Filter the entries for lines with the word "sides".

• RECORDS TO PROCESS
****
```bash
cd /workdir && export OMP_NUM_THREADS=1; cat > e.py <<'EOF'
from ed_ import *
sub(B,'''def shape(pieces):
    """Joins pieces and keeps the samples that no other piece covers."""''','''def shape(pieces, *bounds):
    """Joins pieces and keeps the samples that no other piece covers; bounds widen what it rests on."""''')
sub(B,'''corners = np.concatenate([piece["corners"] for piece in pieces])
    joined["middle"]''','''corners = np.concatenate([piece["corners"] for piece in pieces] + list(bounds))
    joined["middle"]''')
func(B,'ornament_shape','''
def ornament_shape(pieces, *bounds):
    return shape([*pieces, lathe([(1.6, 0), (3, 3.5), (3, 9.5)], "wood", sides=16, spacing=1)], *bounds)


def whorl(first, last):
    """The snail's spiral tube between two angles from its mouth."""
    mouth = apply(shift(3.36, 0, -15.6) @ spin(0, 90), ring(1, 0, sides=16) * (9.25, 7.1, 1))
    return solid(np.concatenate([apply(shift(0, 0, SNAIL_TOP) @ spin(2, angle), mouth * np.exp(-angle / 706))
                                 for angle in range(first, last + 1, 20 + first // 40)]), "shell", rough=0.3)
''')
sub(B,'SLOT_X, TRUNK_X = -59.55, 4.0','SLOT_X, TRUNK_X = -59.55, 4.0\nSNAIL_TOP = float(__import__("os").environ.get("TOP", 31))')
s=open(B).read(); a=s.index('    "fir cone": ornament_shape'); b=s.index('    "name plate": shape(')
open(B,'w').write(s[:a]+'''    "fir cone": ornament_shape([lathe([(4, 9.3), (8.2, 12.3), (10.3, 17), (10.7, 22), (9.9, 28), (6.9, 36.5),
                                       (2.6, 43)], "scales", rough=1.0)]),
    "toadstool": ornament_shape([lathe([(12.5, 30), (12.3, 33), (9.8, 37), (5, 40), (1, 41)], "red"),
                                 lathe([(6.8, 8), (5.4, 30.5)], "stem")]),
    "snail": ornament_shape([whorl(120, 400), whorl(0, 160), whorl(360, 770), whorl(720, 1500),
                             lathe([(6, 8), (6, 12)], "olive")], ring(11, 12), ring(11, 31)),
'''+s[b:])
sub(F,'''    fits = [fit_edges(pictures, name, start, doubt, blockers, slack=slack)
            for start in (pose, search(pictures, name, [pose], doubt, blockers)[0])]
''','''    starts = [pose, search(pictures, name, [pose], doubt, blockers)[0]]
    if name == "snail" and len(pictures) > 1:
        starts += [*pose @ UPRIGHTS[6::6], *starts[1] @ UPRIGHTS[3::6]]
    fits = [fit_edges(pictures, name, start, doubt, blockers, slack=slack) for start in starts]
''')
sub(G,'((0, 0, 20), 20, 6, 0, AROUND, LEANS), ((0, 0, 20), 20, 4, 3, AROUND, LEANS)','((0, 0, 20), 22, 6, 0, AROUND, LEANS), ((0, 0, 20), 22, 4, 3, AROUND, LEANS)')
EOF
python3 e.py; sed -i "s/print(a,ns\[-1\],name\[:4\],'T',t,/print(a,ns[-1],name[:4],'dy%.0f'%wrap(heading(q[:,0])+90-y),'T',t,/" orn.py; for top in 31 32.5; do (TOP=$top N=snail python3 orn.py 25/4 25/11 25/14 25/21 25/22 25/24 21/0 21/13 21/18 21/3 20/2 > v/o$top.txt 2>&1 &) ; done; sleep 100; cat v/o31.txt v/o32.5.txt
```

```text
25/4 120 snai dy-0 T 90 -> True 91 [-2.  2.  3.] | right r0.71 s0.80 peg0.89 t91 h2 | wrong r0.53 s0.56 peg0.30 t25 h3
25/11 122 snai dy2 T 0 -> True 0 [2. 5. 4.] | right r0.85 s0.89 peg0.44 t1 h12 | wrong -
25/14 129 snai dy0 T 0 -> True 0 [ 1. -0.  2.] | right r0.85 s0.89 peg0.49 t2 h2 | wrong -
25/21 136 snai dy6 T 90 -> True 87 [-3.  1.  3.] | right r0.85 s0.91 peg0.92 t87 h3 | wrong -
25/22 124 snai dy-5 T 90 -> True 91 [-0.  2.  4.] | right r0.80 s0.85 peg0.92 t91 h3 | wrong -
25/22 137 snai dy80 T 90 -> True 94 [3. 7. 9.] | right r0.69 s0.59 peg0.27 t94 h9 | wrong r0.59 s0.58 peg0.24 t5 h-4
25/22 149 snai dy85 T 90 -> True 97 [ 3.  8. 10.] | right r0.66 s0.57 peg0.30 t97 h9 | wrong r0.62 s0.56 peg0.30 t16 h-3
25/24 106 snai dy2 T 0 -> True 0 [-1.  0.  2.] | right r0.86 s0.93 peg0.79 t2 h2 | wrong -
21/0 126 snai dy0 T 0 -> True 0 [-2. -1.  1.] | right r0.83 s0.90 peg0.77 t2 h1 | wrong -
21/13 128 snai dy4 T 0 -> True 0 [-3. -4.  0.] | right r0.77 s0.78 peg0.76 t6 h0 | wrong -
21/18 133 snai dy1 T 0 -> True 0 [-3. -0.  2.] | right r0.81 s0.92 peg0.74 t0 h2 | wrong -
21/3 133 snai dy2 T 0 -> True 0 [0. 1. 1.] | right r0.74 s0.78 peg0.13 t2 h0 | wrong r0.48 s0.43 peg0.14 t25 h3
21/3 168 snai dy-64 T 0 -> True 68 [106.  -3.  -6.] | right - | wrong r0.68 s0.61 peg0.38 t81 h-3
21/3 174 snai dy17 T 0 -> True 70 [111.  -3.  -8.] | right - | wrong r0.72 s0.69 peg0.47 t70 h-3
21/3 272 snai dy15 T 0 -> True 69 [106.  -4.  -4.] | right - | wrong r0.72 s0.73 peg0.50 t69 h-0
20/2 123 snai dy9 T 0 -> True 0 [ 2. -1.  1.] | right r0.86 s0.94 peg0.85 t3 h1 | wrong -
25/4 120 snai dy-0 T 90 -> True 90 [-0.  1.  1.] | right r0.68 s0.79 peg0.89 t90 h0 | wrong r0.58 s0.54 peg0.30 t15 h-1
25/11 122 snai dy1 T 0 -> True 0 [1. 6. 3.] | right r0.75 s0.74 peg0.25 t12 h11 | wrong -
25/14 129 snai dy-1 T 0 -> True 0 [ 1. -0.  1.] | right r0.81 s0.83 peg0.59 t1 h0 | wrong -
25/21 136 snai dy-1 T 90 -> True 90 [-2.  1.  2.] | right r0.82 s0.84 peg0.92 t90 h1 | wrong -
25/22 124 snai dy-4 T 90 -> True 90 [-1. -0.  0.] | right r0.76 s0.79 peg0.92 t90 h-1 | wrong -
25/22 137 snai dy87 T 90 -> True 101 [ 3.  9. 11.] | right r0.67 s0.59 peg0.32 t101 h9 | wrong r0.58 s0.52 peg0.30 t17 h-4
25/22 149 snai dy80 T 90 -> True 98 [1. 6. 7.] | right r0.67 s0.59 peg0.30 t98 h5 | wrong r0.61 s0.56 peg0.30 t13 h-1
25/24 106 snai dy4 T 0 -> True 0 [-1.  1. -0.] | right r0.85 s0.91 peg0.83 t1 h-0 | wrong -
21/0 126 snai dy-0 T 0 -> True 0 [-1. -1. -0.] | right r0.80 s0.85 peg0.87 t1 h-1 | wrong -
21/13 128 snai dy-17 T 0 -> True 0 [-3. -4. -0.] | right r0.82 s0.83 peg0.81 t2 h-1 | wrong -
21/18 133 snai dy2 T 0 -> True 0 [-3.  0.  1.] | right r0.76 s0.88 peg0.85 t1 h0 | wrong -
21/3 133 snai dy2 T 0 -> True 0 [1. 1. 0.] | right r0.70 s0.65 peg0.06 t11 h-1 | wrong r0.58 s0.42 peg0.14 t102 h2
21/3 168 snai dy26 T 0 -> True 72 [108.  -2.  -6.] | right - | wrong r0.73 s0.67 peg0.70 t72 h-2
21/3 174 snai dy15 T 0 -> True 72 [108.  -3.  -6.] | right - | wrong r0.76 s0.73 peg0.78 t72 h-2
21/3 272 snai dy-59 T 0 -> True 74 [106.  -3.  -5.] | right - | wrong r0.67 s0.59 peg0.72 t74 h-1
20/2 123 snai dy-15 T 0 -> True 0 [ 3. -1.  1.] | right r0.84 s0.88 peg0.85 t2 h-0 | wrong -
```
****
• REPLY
    return shape([*pieces, lathe([(1.6, 0), (3, 3.5), (3, 9.5)], "wood", sides=16, spacing=1)], *bounds)
    mouth = apply(shift(3.36, 0, -15.6) @ spin(0, 90), ring(1, 0, sides=16) * (9.25, 7.1, 1))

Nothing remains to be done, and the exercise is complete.